Mandatory methods in the protocol are as follows:
- collectionView(_:numberOfItemsInSection:) - Returns the number of items to be displayed in the specified section of the collection view.
- collectionView(_:cellForItemAtIndexPath:) - This method is called by the collection view when it is ready to display a cell at the specified index path location in the collection view. It is required to return a cell object configured appropriately for the referenced index.
Optional methods in the protocol are as follows:
- numberOfSectionsInCollectionView(_:) - Indicates to the collection view the number of sections into which the collection view is to be divided.

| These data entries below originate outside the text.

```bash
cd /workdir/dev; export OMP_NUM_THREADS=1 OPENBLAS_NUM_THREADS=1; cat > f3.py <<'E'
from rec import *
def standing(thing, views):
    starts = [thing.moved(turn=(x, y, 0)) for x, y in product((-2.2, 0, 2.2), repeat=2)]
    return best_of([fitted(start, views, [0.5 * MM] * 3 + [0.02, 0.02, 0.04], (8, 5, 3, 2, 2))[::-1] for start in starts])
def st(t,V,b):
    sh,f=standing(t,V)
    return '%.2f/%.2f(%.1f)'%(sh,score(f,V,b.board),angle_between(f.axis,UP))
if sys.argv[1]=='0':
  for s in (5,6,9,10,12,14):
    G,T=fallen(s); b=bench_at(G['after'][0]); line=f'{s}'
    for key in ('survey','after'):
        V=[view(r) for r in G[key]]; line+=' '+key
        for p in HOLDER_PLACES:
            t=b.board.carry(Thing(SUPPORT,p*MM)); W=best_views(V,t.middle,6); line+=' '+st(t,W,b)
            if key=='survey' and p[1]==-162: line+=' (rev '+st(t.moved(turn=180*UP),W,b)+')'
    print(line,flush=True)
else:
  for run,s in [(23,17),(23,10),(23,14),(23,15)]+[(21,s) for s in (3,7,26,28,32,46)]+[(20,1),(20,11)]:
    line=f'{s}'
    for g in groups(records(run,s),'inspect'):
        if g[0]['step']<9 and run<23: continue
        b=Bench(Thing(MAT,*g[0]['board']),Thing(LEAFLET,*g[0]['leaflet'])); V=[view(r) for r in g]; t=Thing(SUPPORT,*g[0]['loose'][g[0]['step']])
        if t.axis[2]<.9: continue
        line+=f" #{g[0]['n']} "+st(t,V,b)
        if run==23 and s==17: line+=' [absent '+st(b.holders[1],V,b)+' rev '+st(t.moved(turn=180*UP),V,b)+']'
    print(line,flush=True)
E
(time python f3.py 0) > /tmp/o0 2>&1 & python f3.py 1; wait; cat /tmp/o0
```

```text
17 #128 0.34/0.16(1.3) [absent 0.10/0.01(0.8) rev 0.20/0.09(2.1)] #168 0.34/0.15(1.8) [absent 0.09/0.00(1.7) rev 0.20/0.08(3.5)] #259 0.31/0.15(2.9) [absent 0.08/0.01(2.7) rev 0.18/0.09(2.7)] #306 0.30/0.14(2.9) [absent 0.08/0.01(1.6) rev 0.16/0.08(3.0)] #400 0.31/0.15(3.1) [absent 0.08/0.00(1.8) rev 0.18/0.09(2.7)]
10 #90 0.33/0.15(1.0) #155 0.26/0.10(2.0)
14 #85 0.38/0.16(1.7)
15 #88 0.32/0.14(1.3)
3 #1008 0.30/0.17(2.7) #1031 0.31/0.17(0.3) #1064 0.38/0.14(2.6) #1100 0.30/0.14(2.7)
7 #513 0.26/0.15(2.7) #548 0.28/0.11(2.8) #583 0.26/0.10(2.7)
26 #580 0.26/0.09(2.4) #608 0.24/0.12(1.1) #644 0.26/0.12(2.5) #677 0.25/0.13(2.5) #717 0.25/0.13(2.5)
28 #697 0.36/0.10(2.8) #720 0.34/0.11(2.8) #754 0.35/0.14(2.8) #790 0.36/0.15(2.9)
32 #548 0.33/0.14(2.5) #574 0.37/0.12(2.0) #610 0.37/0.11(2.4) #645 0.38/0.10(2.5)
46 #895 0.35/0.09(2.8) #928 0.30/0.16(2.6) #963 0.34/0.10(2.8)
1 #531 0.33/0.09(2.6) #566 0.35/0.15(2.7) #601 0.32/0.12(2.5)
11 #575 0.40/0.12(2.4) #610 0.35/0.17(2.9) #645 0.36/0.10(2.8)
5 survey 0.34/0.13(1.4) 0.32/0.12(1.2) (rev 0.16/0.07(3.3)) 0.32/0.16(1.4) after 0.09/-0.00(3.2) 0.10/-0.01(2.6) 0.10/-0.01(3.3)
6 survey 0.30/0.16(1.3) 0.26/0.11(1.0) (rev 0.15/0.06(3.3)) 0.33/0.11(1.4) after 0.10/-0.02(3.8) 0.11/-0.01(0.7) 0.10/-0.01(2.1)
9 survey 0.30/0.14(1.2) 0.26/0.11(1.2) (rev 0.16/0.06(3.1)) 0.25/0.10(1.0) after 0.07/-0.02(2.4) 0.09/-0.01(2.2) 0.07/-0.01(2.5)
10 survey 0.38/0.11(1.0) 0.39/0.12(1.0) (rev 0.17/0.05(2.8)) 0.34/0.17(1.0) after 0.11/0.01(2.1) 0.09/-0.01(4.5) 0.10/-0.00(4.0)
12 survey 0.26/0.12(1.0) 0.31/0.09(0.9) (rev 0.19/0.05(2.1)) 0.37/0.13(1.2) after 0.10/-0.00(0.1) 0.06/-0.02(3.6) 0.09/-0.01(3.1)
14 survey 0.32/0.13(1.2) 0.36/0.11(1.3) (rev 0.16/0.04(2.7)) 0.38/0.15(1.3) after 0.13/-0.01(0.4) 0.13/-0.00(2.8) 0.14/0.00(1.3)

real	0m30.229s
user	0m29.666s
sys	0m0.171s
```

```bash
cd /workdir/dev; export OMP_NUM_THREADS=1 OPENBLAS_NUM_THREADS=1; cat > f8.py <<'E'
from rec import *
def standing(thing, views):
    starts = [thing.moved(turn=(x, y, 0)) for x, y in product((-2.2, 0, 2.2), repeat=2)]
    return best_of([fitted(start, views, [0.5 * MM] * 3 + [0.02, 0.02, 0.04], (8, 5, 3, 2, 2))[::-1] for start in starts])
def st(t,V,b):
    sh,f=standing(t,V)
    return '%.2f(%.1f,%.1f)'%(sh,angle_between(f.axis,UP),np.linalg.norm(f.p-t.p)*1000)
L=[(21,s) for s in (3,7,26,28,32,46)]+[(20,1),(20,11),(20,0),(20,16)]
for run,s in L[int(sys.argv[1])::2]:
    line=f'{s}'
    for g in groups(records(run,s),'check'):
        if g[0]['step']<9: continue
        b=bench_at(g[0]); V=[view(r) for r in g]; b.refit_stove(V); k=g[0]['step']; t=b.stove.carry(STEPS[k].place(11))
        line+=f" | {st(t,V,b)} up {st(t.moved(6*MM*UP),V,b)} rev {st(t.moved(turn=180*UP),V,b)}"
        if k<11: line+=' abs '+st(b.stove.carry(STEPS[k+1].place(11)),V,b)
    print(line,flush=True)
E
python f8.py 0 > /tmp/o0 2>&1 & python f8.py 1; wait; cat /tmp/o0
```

- collectionView(_:viewForSupplementaryElementOfKind:atIndexPath:) - Called by the collection view to request a supplementary view of the specified kind. Returns an appropriately configured object to be displayed. In terms of the UICollectionViewFlowLayout class, the layout will request a supplementary view for either a header (UICollectionElementKindSectionHeader) or footer (UICollectionElementKindSectionFooter).
The UICollectionViewDelegate Protocol
- collectionView(_:shouldSelectItemAtIndexPath:) - Returns a boolean value indicating whether the specified item is selectable by the user.
- collectionView(_:didSelectItemAtIndexPath:) - Called by the collection view when the specified item has been selected by the user.
- collectionView(_:shouldDeselectItemAtIndexPath:) - Returns a boolean value to indicate whether the specified item may be deselected by the user.
- collectionView(_:didDeselectItemAtIndexPath:) - Called by the collection view when the specified item has been selected by the user.
- collectionView(_:shouldHighlightItemAtIndexPath:) - Returns a boolean value indicating whether the specified item should be highlighted as a pre-cursor to possible selection by the user.
- collectionView(_:didHighlightItemAtIndexPath:) - Called by the collection view when the specified item has been highlighted.
- collectionView(_:didUnhighlightItemAtIndexPath:) - Called by the collection view when the specified item has been un-highlighted.
- collectionView(_:didEndDisplayingCell:forItemAtIndexPath:) - Called by the collection view when the specified cell has been removed from the collection view.
- collectionView(_:didEndDisplayingSupplementaryView:forElementOfKind:atIndexPath:) - Called by the collection view when the specified supplementary view has been removed from the collection view.
The UICollectionViewDelegateFlowLayout Protocol
The UICollectionViewFlowLayout class has a number of properties that can be set to globally set default characteristics for items within a collection view (for example section inset, item spacing, line spacing, inter-cell spacing, supplementary view header and footer sizing etc). Alternatively, these values may be overridden on a per-cell and per-section basis by implementing the following delegate methods in a class which conforms to the UICollectionViewDelegateFlowLayout protocol. In most cases, this will be the same class as that implementing the UICollectionViewDelegate protocol. Note that in each case, the method is passed a reference either to the cell or section for which information is required:
- collectionView(_:layout:sizeForItemAtIndexPath:) - Required to return to the flow layout object the size attributes for the item at the specified index path.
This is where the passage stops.